Если ты не обращал внимания на приближающиеся разрывы ложащихся все ближе мин, то уж свист подлетающих «своих» за стуком подрагивающего перед лицом работающего пулемета и подавно не услышишь. Две трехкилограммовые вестницы смерти одновременно рванули справа и слева от обреченного расчета, трое помощников суперстрелка забились на земле в агонии, а сам холодноглазый воин, нашпигованный осколками, на миг привстал, чтобы затем, навалившись на станок пулемета, рухнуть вместе с ним в небытие.

Очередь за минометными батареями, терроризирующими наши окопы.

— Связист! — Ору в трубку, встань на ноги и вытяни руку вперед! Хорошо, поворачивайся вправо, еще, еще чуть-чуть! Хорошо, пусть наводят по направлению руки, дистанция тысяча двести, одну!

Четыре бледнопыльных-чернодымных клубка возникают перед минной батареей немцев, но это не сбивает слаженный ритм их работы.

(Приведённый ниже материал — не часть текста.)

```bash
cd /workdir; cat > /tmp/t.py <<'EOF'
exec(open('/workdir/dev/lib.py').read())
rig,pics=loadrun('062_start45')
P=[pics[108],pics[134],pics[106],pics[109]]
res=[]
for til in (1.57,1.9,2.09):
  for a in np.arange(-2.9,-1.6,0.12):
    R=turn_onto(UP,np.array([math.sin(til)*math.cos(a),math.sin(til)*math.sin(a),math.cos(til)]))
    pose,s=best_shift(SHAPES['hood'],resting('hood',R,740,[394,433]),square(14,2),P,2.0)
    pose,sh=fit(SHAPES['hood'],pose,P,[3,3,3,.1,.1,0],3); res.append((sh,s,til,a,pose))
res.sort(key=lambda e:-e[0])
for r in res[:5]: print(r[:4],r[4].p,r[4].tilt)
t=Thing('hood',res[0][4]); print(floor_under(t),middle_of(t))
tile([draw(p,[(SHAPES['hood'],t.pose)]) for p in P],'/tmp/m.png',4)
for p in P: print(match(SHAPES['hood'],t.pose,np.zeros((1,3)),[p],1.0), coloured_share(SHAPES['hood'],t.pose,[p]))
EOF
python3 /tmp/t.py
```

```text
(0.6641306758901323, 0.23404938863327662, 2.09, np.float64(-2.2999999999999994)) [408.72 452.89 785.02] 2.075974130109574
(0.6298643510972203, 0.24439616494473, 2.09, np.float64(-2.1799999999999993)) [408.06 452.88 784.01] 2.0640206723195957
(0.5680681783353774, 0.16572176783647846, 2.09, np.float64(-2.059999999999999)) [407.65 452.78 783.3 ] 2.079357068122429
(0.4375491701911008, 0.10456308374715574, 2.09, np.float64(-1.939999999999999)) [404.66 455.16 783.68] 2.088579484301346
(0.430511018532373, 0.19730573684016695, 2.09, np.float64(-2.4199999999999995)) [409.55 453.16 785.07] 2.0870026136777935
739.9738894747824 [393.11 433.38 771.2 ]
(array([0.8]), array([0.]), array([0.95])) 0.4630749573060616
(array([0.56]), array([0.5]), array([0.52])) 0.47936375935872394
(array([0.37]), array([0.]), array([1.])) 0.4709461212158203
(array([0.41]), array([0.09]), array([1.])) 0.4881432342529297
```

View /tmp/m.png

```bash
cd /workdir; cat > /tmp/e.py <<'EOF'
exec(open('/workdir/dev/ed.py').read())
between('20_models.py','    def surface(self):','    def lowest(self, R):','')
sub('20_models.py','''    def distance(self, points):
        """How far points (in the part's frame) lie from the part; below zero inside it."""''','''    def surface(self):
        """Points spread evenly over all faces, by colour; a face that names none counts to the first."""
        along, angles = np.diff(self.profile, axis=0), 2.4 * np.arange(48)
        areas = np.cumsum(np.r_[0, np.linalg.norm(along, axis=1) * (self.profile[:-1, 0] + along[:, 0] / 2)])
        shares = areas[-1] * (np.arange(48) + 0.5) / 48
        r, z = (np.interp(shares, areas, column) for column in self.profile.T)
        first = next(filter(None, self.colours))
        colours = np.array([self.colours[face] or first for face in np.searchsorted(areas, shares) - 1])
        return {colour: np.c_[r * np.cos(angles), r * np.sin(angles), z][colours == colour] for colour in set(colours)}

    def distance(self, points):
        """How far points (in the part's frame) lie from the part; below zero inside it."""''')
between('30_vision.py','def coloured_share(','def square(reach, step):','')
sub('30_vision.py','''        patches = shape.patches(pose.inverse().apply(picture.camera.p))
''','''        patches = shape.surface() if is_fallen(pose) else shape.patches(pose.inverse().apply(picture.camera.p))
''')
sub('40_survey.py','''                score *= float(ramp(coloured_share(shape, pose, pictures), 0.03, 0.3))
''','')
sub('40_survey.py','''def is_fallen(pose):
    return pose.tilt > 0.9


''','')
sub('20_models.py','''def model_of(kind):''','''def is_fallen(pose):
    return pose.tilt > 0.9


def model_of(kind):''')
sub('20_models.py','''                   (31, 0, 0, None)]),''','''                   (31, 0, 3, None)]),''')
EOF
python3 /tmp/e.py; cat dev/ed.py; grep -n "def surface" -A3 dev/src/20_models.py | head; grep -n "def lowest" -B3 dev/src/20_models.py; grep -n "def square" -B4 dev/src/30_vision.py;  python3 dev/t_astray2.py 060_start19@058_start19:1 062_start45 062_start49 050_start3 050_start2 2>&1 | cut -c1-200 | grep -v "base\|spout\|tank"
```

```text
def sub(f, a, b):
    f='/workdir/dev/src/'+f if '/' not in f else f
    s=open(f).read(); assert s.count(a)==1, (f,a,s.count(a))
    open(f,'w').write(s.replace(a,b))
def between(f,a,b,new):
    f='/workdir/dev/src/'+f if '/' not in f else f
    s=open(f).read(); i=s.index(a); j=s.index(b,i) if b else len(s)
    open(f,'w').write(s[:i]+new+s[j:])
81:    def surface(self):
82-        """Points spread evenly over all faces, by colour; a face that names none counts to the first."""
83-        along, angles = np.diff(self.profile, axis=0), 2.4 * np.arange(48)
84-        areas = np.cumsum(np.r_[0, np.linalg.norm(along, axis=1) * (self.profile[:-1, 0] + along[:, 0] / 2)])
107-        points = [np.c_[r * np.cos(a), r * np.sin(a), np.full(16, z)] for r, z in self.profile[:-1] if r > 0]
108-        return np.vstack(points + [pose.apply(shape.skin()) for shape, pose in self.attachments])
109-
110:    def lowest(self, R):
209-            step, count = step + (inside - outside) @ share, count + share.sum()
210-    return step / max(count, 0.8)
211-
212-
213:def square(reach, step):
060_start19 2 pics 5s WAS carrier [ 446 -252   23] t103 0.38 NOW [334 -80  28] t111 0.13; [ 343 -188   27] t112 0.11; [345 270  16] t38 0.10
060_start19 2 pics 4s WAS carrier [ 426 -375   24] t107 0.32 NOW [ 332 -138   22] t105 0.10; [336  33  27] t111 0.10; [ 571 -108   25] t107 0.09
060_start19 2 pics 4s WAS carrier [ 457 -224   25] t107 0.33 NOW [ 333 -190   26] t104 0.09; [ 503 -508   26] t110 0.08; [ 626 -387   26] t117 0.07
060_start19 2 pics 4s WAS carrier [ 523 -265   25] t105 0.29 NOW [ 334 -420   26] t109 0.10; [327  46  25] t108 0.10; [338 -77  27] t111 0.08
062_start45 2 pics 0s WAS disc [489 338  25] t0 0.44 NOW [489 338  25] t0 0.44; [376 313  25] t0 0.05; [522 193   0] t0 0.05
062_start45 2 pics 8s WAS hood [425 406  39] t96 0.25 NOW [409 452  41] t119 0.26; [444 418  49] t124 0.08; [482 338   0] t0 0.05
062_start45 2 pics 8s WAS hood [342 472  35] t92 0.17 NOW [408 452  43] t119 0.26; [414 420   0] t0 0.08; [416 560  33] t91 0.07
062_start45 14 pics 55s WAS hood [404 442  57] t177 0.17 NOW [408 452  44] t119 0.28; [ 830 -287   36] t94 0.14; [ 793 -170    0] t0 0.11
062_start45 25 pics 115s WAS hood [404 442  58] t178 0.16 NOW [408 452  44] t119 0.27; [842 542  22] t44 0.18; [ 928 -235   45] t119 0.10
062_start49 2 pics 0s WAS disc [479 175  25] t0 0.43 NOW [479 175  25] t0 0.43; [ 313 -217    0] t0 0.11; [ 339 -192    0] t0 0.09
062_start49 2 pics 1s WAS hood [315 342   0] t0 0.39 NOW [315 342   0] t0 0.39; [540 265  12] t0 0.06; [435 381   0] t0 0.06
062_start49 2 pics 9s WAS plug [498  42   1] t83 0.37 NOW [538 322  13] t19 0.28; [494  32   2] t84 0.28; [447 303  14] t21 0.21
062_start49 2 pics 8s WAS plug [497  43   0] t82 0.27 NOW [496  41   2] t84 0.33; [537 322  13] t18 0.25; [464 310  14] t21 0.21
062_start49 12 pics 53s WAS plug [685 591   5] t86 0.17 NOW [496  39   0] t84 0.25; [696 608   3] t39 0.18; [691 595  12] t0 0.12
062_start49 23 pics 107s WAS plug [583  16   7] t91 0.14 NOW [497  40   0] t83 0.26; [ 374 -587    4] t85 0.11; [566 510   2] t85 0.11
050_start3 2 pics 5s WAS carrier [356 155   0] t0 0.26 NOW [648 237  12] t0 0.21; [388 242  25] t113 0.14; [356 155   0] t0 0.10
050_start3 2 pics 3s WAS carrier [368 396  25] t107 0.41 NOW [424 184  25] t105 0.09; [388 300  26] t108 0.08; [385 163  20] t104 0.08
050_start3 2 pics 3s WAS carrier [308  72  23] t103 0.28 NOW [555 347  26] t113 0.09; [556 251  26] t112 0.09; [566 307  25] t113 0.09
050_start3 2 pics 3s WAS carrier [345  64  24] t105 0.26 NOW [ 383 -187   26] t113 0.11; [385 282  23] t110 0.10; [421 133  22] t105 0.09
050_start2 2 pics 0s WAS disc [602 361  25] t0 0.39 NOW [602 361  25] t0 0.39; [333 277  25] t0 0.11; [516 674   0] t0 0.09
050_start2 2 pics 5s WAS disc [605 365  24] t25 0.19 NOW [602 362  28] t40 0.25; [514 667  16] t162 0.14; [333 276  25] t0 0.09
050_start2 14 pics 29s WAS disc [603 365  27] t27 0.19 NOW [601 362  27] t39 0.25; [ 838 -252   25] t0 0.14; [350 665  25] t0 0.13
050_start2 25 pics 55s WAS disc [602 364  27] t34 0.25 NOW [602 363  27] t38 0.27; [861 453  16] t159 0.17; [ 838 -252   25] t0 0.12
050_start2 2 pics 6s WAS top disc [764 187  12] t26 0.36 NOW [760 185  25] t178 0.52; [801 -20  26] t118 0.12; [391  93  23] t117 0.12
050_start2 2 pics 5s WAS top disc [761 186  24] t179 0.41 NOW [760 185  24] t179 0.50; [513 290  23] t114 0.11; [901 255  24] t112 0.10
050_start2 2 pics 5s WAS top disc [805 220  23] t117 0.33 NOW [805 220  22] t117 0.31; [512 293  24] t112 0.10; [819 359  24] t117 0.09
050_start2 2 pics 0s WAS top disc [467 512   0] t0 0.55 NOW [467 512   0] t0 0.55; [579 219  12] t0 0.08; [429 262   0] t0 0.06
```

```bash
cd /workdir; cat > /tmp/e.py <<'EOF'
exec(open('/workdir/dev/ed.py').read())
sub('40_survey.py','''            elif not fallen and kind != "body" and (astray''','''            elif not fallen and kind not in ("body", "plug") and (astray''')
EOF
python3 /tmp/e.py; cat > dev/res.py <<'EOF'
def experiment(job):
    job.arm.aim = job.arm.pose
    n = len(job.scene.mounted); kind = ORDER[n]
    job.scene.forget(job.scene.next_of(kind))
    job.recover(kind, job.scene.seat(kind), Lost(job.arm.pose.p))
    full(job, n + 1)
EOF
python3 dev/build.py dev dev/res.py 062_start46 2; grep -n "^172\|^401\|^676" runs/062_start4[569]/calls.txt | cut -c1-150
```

Недолет, поправим.

— Дальше сто, беглым три!

А эти ребята не настолько увлечены процессом истребления себе подобных, чтобы не заметить приближающуюся собственную смерть. Свист падающих мин заставляет их бросится в ровики обустроенной по всем правилам военной науки минометной позиции. Двенадцать разрывов от советских коллег переворачивают один из минометов, и все. Ни один из минометчиков, укрывшихся в щелях не пострадал, мины рвутся на поверхности земли, не заглубляясь, осколки летят поверху. Для пехотинца, лежащего посреди поля хуже нет, но забившегося в окопчик минометчика можно достать только прямым попаданием. Что ж, подбросим огоньку.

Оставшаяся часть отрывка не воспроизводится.